The plaintiff, R. L. Gibson, sued defendant, J. E. Dutton, in trover for the conversion of "two black horse mules about ten years old and weighing about 1,050 each."
Both parties claim under mortgagee from one Wallace Harroway, now deceased.
Plaintiff's evidence goes to show that during the fall of 1924 he let Harroway take the mules for their keep, looking to a future purchase of them; that on January 7, 1925, a sale was made to Harroway and mortgage to plaintiff executed contemporaneous therewith. Meantime, however, on January 1, 1925, defendant took a mortgage from Harroway, and it was duly recorded prior to the giving of the mortgage to plaintiff.
There was some evidence tending to show the mules were sold to Harroway when he took possession in the fall of 1924. A jury question was thus presented as to which mortgage, if valid should have priority.
The trial court gave the affirmative charge for plaintiff. This ruling can be justified only upon the theory that defendant's mortgage, as to these mules, is void for uncertainty of description.
The general or blanket description in defendant's mortgage, so far as pertinent, reads: "All my, or our live stock and personal property of every kind now in my or our possession and owned by me or us *** including *** mules," etc.
Obviously "my or our," "me or us," refer to the maker or makers of the mortgage, the same as "I or we" appearing in the granting clause, a form for use by one or more, as shall appear from the signature or signatures to the mortgage.
So the question is: Does a mortgage covering all the live stock in possession of and owned by the mortgagor, when duly recorded, carry constructive notice to one dealing with the mortgagor as to live stock in his possession?
The question is of such everyday concern as to call for definite decision and clear statement of the law.

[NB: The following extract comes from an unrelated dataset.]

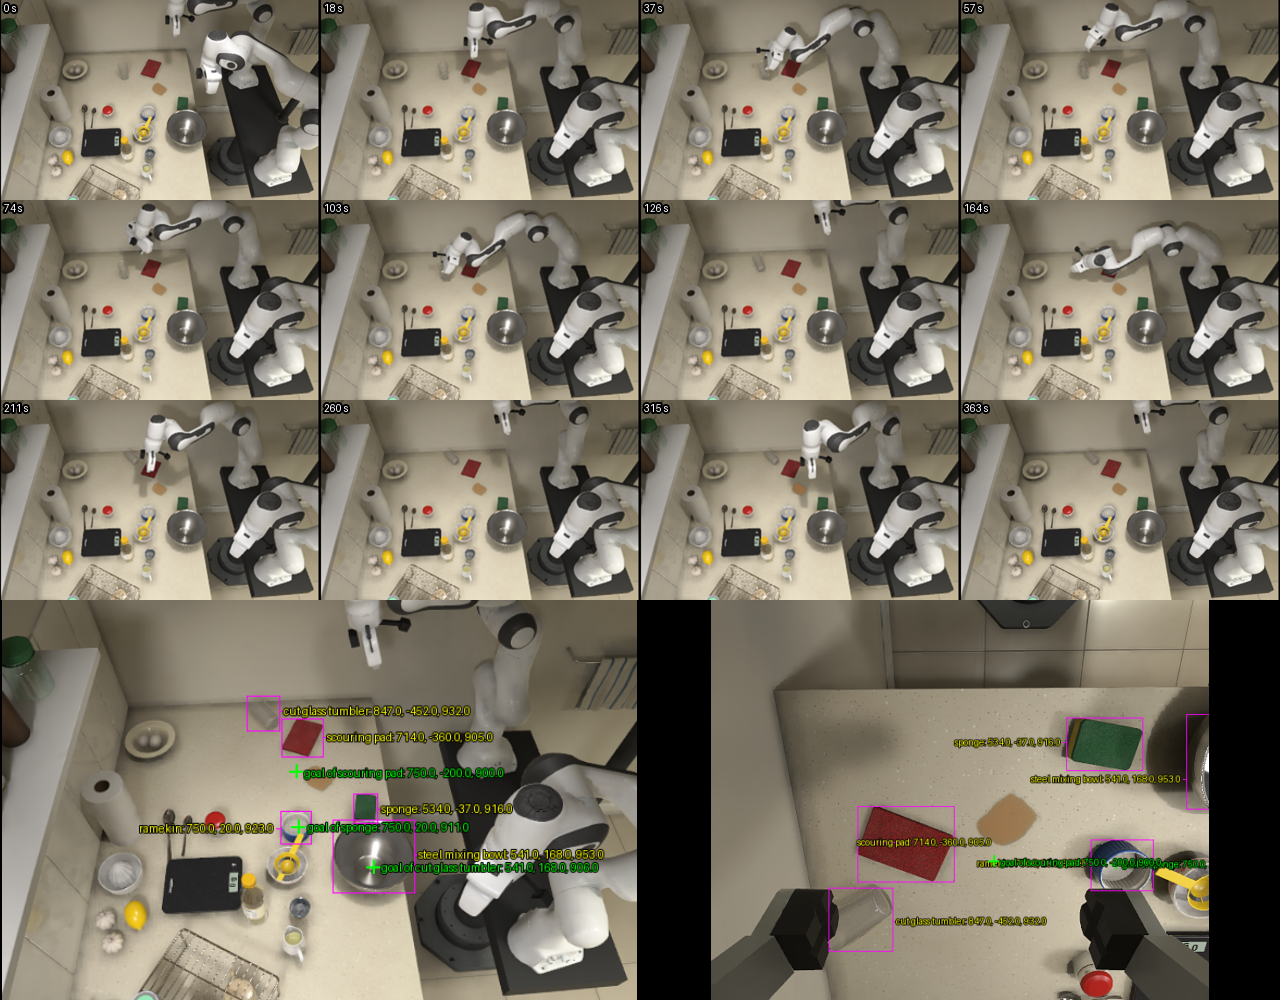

In Ellis v. Martin, 60 Ala. 394, dealing with a mortgage of "my entire crop of cotton and corn of the present year," it was said:
In Smith v. Fields, 79 Ala. 335, it was said: "It must be conceded that the description-'my entire crop of cotton and corn'-is very general and indefinite; but it is capable of being made reasonably certain, without violating any rule of evidence."
Evidence that the mortgagor owned a farm and made a crop thereon that year was held admissible. The opinion proceeds: "The description of the property in the mortgage, though general, is sufficient to put on inquiry; and the defendant, purchasing from the mortgagor, was bound to ascertain whether the cotton he purchased was the same conveyed by the mortgage."
Other instances of crop mortgages are found in Hamilton v. Maas & Bro., 77 Ala. 283; Truss v. Harvey, 120 Ala. 636, 24 So. 927; Woods v. Rose & Co., 135 Ala. 297, 33 So. 41; Mitchell v. Abernathy, 194 Ala. 608, 69 So. 824, L. R. A. 1917C, 6; Avondale Mills v. Abbott Bros., 214 Ala. 368, 108 So. 31.
Turning to live stock mortgages, our cases declare the same general rules.
In Connally v. Spragins, 66 Ala. 258, it is said:
In Tompkins v. Henderson & Co., 83 Ala. 391, 3 So. 774 (an action of detinue by mortgagee against purchaser under execution sale as the property of the mortgagor), the mortgage described the property as a "black mare mule." The case was complicated by evidence that the mule sued for was a "dark mouse-colored mare mule." Evidence was admitted to show the mortgagor (defendant in execution) had no other mules than the two described in the mortgage as "black mare mules."
The mortgage was held admissible, and the rule declared that, if the description of the property was sufficient to put the parties on inquiry, which, if followed up, would have led to knowledge of the identity of the mule, it was sufficient.
In Stickney v. Dunaway & Lambert, 169 Ala. 464, 53 So. 770 ( ), the description was "one sorrel mule colt Traveller." One issue was whether the mule could be called a sorrel. That case, defining the legal test of the sufficiency of description in a chattel mortgage as against third persons, adopts as in accord with our former decisions, the rule stated by Judge Freeman (169 Ala. 468, 53 So. 770, 771): "The mortgage *** must point out the subject-matter of it, so that such persons (purchasers) by it, together with such inquiries as the instrument suggests, may be able to identify the property intended to be covered."
This rule has been repeatedly followed by this court as applicable to both crop mortgages and live stock mortgages. Avondale Mills v. Abbott Bros., 214 Ala. 368, 108 So. 31; Mitchell v. Abernathy, 194 Ala. 608, 69 So. 824, L. R. A. 1917C, 6; Hammond v. Cabaniss, 213 Ala. 221, 104 So. 320.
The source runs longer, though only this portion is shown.